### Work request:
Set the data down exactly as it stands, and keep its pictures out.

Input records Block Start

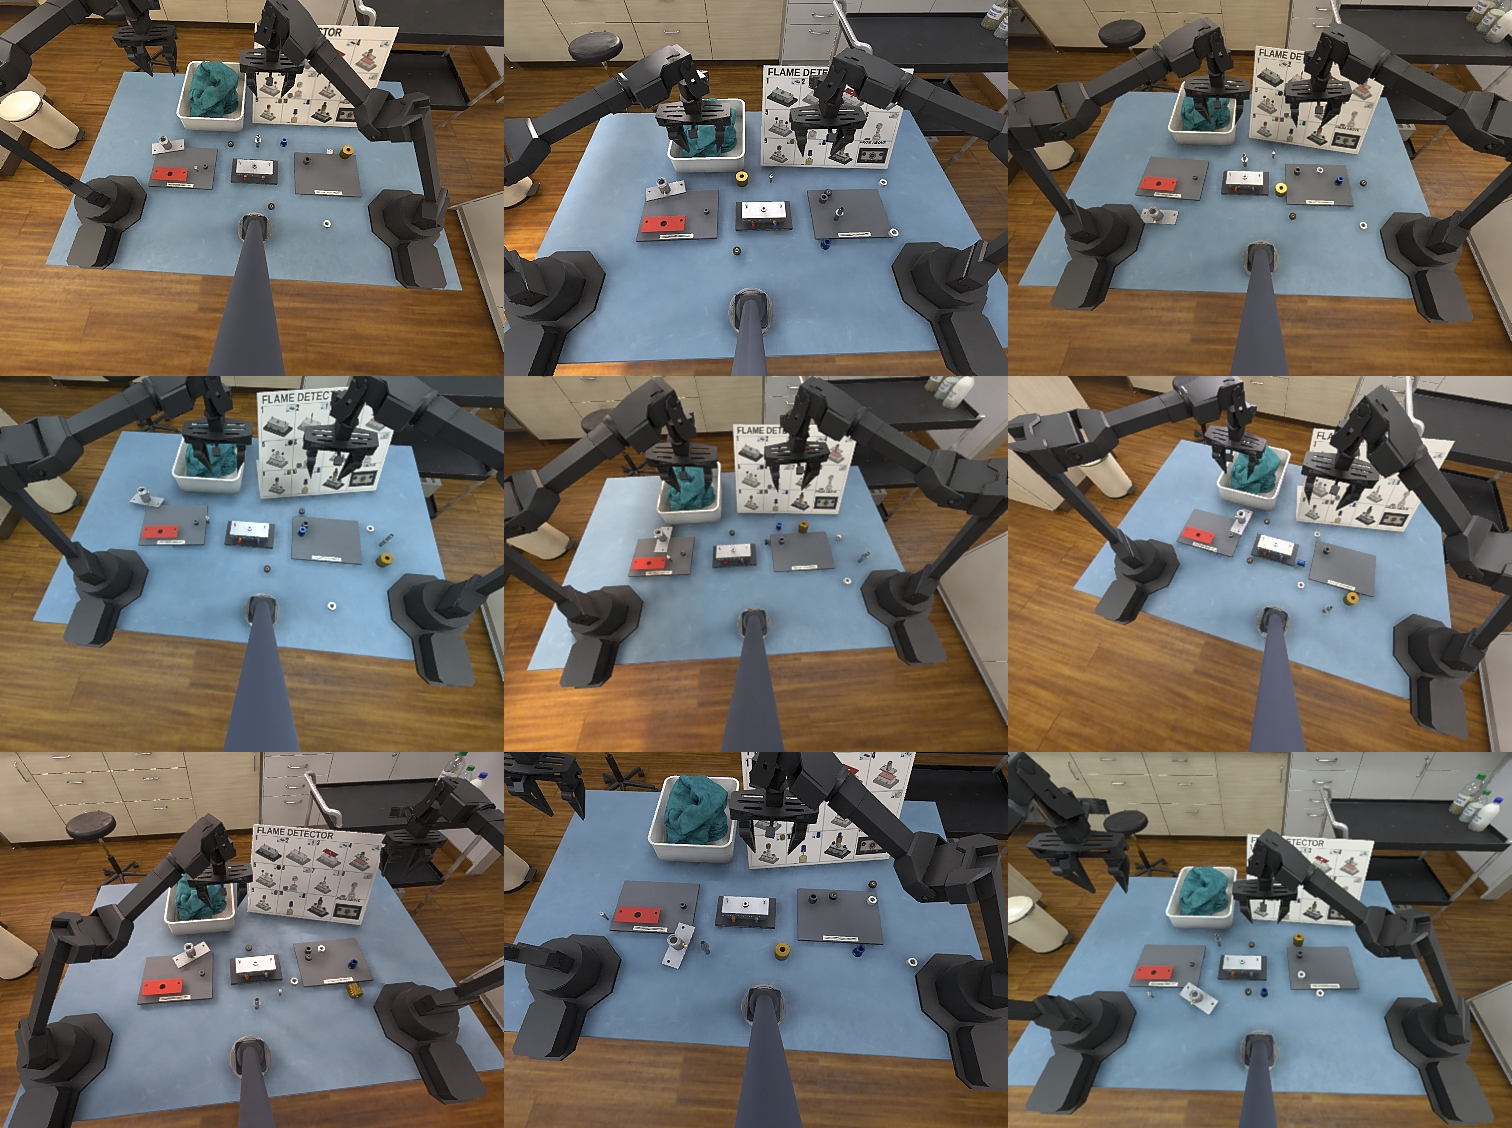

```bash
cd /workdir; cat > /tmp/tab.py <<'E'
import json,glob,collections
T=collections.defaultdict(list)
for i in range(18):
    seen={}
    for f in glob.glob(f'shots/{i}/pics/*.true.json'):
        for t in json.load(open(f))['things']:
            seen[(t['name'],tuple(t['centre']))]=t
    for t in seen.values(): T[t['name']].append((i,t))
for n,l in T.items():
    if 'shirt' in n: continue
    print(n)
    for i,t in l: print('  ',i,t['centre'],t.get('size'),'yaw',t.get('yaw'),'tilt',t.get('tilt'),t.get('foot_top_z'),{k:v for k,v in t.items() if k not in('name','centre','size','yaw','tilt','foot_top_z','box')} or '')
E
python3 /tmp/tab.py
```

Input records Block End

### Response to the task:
```bash
cd /workdir; cat > /tmp/tab.py <<'E'
import json,glob,collections
T=collections.defaultdict(list)
for i in range(18):
    seen={}
    for f in glob.glob(f'shots/{i}/pics/*.true.json'):
        for t in json.load(open(f))['things']:
            seen[(t['name'],tuple(t['centre']))]=t
    for t in seen.values(): T[t['name']].append((i,t))
for n,l in T.items():
    if 'shirt' in n: continue
    print(n)
    for i,t in l: print('  ',i,t['centre'],t.get('size'),'yaw',t.get('yaw'),'tilt',t.get('tilt'),t.get('foot_top_z'),{k:v for k,v in t.items() if k not in('name','centre','size','yaw','tilt','foot_top_z','box')} or '')
E
python3 /tmp/tab.py
```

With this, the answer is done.